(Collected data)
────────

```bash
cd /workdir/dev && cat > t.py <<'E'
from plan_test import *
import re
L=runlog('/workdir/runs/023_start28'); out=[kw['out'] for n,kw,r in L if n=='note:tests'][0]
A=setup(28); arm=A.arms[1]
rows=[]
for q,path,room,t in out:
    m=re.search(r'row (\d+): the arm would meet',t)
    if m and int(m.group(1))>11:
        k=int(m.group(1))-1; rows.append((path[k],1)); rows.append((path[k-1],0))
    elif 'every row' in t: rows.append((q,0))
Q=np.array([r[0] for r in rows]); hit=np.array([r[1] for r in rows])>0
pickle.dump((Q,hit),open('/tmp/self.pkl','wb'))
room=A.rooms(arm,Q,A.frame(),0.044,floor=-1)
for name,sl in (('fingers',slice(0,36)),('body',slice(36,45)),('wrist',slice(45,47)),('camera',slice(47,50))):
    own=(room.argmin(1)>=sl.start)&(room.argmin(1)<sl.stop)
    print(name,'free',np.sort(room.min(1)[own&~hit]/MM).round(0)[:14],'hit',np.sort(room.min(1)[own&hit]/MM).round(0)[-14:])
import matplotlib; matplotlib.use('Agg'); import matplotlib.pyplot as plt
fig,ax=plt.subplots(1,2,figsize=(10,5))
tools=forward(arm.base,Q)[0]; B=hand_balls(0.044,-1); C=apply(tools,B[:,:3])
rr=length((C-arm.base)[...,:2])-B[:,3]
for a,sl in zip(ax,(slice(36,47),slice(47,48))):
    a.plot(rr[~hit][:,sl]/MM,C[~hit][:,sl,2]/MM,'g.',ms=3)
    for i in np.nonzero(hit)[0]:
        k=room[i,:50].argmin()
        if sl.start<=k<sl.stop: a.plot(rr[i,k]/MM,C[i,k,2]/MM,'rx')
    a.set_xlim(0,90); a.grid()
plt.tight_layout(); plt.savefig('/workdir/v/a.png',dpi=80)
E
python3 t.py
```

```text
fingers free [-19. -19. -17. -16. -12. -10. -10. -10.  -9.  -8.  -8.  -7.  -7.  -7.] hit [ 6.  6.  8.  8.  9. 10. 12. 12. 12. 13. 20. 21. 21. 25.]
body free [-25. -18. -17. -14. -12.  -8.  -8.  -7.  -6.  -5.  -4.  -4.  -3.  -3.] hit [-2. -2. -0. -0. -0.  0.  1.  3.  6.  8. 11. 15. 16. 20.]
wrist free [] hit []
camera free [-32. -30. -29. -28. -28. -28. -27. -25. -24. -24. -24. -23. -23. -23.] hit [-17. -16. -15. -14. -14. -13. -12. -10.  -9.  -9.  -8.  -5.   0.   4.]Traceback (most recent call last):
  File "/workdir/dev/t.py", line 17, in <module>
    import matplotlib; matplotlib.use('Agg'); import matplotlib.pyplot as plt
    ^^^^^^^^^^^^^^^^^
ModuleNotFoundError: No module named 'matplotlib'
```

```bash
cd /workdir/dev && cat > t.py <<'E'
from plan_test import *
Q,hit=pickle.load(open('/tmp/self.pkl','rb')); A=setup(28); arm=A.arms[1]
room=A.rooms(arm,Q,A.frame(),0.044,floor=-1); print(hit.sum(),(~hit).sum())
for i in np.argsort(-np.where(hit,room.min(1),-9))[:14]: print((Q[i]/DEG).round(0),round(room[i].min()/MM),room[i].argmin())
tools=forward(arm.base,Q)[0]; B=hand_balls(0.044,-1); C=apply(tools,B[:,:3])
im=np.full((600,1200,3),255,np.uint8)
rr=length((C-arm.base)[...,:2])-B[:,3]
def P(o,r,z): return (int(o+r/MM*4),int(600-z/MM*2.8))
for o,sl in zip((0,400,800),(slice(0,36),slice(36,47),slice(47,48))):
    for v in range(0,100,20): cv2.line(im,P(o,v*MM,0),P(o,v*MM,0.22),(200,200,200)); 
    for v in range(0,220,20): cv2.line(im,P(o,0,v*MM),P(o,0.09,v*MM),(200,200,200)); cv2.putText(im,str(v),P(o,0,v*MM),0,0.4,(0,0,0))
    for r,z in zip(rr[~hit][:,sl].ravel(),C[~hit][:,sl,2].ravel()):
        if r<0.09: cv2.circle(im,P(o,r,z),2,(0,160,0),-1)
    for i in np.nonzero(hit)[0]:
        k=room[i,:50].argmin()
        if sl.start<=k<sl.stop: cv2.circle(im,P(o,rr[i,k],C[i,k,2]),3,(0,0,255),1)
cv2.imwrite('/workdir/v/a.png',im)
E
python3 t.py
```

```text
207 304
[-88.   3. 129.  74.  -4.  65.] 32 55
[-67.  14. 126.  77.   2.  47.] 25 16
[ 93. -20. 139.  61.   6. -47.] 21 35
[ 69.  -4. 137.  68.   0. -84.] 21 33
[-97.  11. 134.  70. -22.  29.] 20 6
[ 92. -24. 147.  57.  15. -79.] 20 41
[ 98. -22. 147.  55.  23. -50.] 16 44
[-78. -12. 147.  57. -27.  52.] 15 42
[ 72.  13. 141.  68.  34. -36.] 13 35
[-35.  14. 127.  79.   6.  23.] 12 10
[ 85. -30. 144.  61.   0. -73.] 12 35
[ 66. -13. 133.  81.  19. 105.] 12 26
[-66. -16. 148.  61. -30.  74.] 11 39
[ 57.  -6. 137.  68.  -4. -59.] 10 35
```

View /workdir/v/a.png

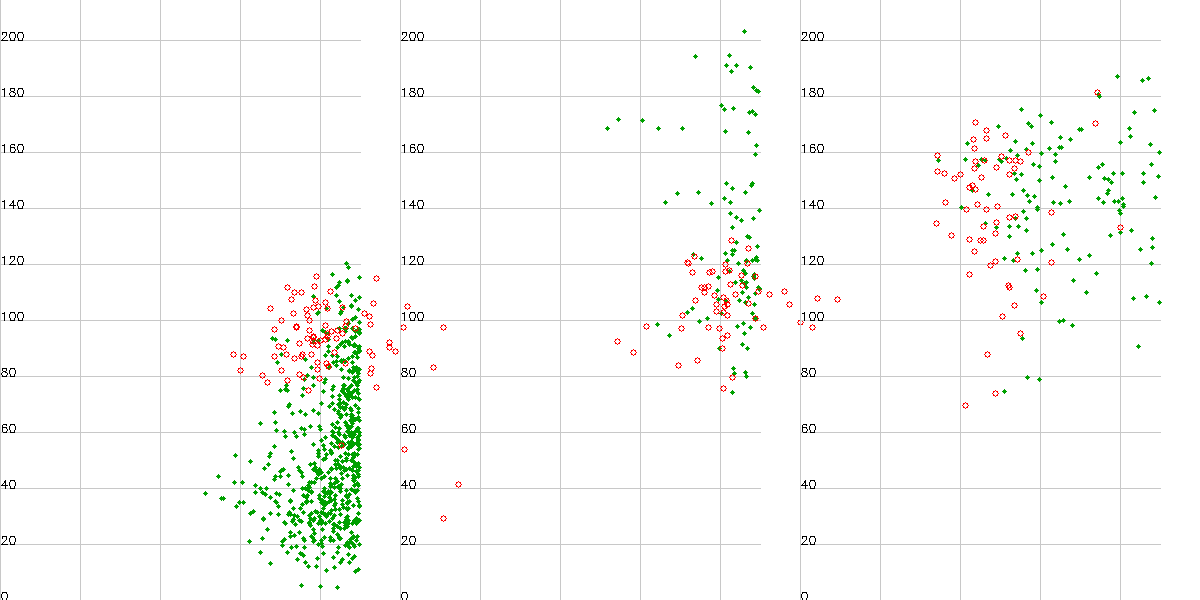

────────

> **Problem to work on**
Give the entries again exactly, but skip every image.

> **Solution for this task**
```bash
cd /workdir/dev && cat > t.py <<'E'
from plan_test import *
import re
L=runlog('/workdir/runs/023_start28'); out=[kw['out'] for n,kw,r in L if n=='note:tests'][0]
A=setup(28); arm=A.arms[1]
rows=[]
for q,path,room,t in out:
    m=re.search(r'row (\d+): the arm would meet',t)
    if m and int(m.group(1))>11:
        k=int(m.group(1))-1; rows.append((path[k],1)); rows.append((path[k-1],0))
    elif 'every row' in t: rows.append((q,0))
Q=np.array([r[0] for r in rows]); hit=np.array([r[1] for r in rows])>0
pickle.dump((Q,hit),open('/tmp/self.pkl','wb'))
room=A.rooms(arm,Q,A.frame(),0.044,floor=-1)
for name,sl in (('fingers',slice(0,36)),('body',slice(36,45)),('wrist',slice(45,47)),('camera',slice(47,50))):
    own=(room.argmin(1)>=sl.start)&(room.argmin(1)<sl.stop)
    print(name,'free',np.sort(room.min(1)[own&~hit]/MM).round(0)[:14],'hit',np.sort(room.min(1)[own&hit]/MM).round(0)[-14:])
import matplotlib; matplotlib.use('Agg'); import matplotlib.pyplot as plt
fig,ax=plt.subplots(1,2,figsize=(10,5))
tools=forward(arm.base,Q)[0]; B=hand_balls(0.044,-1); C=apply(tools,B[:,:3])
rr=length((C-arm.base)[...,:2])-B[:,3]
for a,sl in zip(ax,(slice(36,47),slice(47,48))):
    a.plot(rr[~hit][:,sl]/MM,C[~hit][:,sl,2]/MM,'g.',ms=3)
    for i in np.nonzero(hit)[0]:
        k=room[i,:50].argmin()
        if sl.start<=k<sl.stop: a.plot(rr[i,k]/MM,C[i,k,2]/MM,'rx')
    a.set_xlim(0,90); a.grid()
plt.tight_layout(); plt.savefig('/workdir/v/a.png',dpi=80)
E
python3 t.py
```

```text
fingers free [-19. -19. -17. -16. -12. -10. -10. -10.  -9.  -8.  -8.  -7.  -7.  -7.] hit [ 6.  6.  8.  8.  9. 10. 12. 12. 12. 13. 20. 21. 21. 25.]
body free [-25. -18. -17. -14. -12.  -8.  -8.  -7.  -6.  -5.  -4.  -4.  -3.  -3.] hit [-2. -2. -0. -0. -0.  0.  1.  3.  6.  8. 11. 15. 16. 20.]
wrist free [] hit []
camera free [-32. -30. -29. -28. -28. -28. -27. -25. -24. -24. -24. -23. -23. -23.] hit [-17. -16. -15. -14. -14. -13. -12. -10.  -9.  -9.  -8.  -5.   0.   4.]Traceback (most recent call last):
  File "/workdir/dev/t.py", line 17, in <module>
    import matplotlib; matplotlib.use('Agg'); import matplotlib.pyplot as plt
    ^^^^^^^^^^^^^^^^^
ModuleNotFoundError: No module named 'matplotlib'
```

```bash
cd /workdir/dev && cat > t.py <<'E'
from plan_test import *
Q,hit=pickle.load(open('/tmp/self.pkl','rb')); A=setup(28); arm=A.arms[1]
room=A.rooms(arm,Q,A.frame(),0.044,floor=-1); print(hit.sum(),(~hit).sum())
for i in np.argsort(-np.where(hit,room.min(1),-9))[:14]: print((Q[i]/DEG).round(0),round(room[i].min()/MM),room[i].argmin())
tools=forward(arm.base,Q)[0]; B=hand_balls(0.044,-1); C=apply(tools,B[:,:3])
im=np.full((600,1200,3),255,np.uint8)
rr=length((C-arm.base)[...,:2])-B[:,3]
def P(o,r,z): return (int(o+r/MM*4),int(600-z/MM*2.8))
for o,sl in zip((0,400,800),(slice(0,36),slice(36,47),slice(47,48))):
    for v in range(0,100,20): cv2.line(im,P(o,v*MM,0),P(o,v*MM,0.22),(200,200,200)); 
    for v in range(0,220,20): cv2.line(im,P(o,0,v*MM),P(o,0.09,v*MM),(200,200,200)); cv2.putText(im,str(v),P(o,0,v*MM),0,0.4,(0,0,0))
    for r,z in zip(rr[~hit][:,sl].ravel(),C[~hit][:,sl,2].ravel()):
        if r<0.09: cv2.circle(im,P(o,r,z),2,(0,160,0),-1)
    for i in np.nonzero(hit)[0]:
        k=room[i,:50].argmin()
        if sl.start<=k<sl.stop: cv2.circle(im,P(o,rr[i,k],C[i,k,2]),3,(0,0,255),1)
cv2.imwrite('/workdir/v/a.png',im)
E
python3 t.py
```

```text
207 304
[-88.   3. 129.  74.  -4.  65.] 32 55
[-67.  14. 126.  77.   2.  47.] 25 16
[ 93. -20. 139.  61.   6. -47.] 21 35
[ 69.  -4. 137.  68.   0. -84.] 21 33
[-97.  11. 134.  70. -22.  29.] 20 6
[ 92. -24. 147.  57.  15. -79.] 20 41
[ 98. -22. 147.  55.  23. -50.] 16 44
[-78. -12. 147.  57. -27.  52.] 15 42
[ 72.  13. 141.  68.  34. -36.] 13 35
[-35.  14. 127.  79.   6.  23.] 12 10
[ 85. -30. 144.  61.   0. -73.] 12 35
[ 66. -13. 133.  81.  19. 105.] 12 26
[-66. -16. 148.  61. -30.  74.] 11 39
[ 57.  -6. 137.  68.  -4. -59.] 10 35
```

View /workdir/v/a.png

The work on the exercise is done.